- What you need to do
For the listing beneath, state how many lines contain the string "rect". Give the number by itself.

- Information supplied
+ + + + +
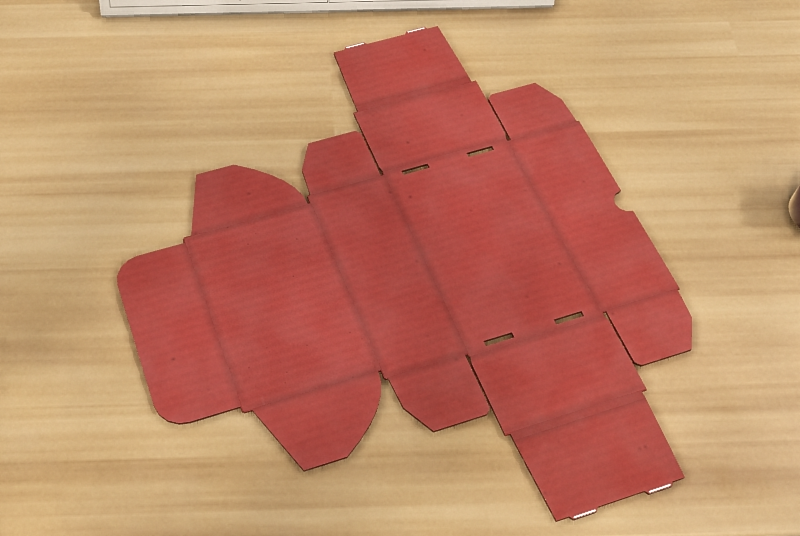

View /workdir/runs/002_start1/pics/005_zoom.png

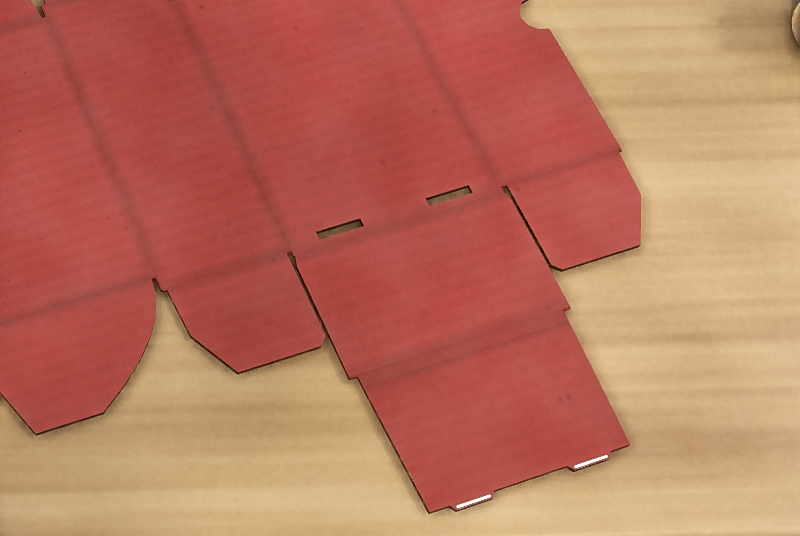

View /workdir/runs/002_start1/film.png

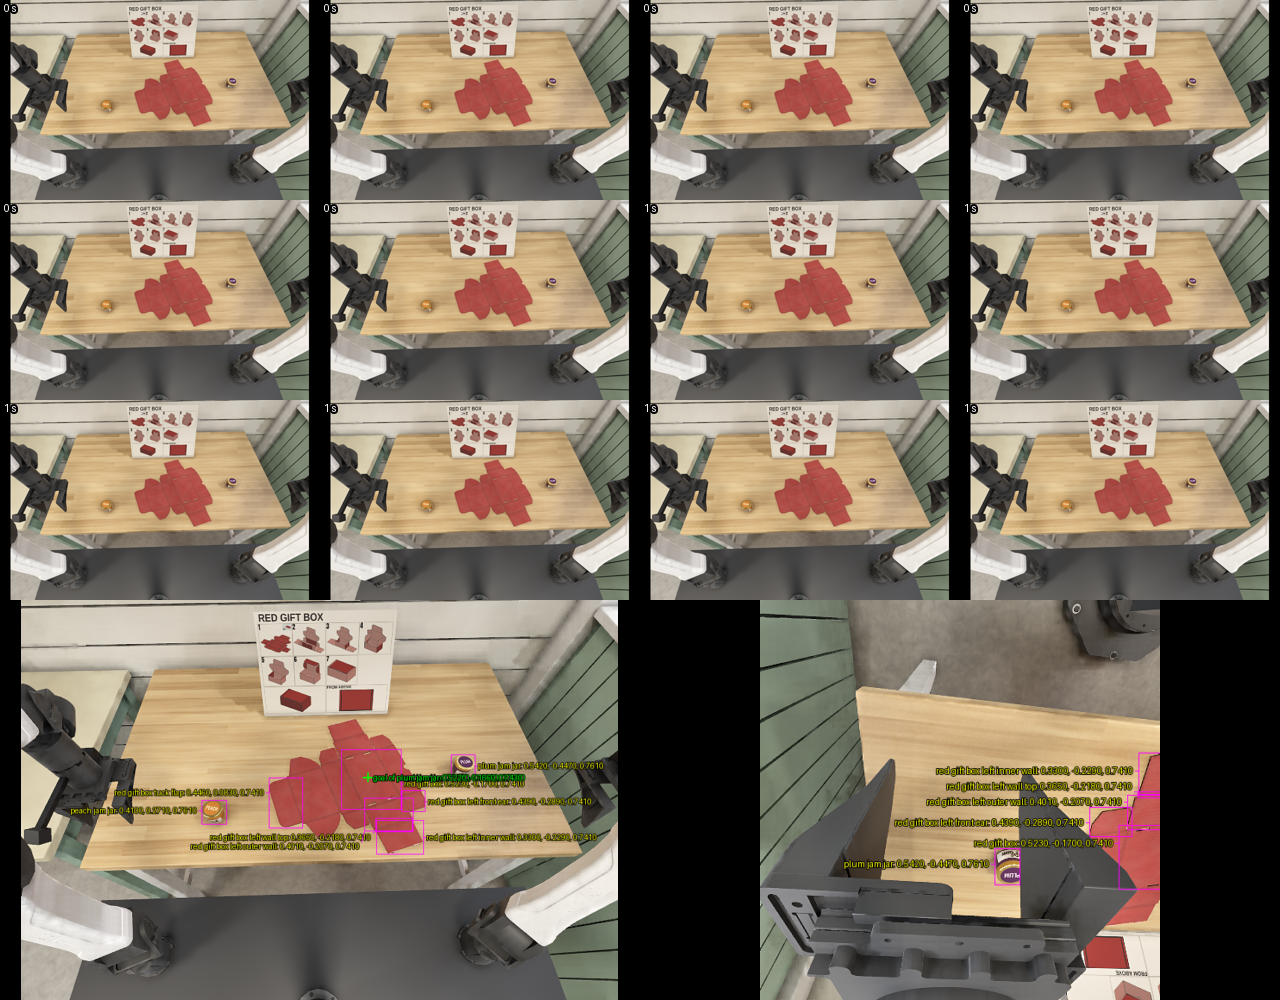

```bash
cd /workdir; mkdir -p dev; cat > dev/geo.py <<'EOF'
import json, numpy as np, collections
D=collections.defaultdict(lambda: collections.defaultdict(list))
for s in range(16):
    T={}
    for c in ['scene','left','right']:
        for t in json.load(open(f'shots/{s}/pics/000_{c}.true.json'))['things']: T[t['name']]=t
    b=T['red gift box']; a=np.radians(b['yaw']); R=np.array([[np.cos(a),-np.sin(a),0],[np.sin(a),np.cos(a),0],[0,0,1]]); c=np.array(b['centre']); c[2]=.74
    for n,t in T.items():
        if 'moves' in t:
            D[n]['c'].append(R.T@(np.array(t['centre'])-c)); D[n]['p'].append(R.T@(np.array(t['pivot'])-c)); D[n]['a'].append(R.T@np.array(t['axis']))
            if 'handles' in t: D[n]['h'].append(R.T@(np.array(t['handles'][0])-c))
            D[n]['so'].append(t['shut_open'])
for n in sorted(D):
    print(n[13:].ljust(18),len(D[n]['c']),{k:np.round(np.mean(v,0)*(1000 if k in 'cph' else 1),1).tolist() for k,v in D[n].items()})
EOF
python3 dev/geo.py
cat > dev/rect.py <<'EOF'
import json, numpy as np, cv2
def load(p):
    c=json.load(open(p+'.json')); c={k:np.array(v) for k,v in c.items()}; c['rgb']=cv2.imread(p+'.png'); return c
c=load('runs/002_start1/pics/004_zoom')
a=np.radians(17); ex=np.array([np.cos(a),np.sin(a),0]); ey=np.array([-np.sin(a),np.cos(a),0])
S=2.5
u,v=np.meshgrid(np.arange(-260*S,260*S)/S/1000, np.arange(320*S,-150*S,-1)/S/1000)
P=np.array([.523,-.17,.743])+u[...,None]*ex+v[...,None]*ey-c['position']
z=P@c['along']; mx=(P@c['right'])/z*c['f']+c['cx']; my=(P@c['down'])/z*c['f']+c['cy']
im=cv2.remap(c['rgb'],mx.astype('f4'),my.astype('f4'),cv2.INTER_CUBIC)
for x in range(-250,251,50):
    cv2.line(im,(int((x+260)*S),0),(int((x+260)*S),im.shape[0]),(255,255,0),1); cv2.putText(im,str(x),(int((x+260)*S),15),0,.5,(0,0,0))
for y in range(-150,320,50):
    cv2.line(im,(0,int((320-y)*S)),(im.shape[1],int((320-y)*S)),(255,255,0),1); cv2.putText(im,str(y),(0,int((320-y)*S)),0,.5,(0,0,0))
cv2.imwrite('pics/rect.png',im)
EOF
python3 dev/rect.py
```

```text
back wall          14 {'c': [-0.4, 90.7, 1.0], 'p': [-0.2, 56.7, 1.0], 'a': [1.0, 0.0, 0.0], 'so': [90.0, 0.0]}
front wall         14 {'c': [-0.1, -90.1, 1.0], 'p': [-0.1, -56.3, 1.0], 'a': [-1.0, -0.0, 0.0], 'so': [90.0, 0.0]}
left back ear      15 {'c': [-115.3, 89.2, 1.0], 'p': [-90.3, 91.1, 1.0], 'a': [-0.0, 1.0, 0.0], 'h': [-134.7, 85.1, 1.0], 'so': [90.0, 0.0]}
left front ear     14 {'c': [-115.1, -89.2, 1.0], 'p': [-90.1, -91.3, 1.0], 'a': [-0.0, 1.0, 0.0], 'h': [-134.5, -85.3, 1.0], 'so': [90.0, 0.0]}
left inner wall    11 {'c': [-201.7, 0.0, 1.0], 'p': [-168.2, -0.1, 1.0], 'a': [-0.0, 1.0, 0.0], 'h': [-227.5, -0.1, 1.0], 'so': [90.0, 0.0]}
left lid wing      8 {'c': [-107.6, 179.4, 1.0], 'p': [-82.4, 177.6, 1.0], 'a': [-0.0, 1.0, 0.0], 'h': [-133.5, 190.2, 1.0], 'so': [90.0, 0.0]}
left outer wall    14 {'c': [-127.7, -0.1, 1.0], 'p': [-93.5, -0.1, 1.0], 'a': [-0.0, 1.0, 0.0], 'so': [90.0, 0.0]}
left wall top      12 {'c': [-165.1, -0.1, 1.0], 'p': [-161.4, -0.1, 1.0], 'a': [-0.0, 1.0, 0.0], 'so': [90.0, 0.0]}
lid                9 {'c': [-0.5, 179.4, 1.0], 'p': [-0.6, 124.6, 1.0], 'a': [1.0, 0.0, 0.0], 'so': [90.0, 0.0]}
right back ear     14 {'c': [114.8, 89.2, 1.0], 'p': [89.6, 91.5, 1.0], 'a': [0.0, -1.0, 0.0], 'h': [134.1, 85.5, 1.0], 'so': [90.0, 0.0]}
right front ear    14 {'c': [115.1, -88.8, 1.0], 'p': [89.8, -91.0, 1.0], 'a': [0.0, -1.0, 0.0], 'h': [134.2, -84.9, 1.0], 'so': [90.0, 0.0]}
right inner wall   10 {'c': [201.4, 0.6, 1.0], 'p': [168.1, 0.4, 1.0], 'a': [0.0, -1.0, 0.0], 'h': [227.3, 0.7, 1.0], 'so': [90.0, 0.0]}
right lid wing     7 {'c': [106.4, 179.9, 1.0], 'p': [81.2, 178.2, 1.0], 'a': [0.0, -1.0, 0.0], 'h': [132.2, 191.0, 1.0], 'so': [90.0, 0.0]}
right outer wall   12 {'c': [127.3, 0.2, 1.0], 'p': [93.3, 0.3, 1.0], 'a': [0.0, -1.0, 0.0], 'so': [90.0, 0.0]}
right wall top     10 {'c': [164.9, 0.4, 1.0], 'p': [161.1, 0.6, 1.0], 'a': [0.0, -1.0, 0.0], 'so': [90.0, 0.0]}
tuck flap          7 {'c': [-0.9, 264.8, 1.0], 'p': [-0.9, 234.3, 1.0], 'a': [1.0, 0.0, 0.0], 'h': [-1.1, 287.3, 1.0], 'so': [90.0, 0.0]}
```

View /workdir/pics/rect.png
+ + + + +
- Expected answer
4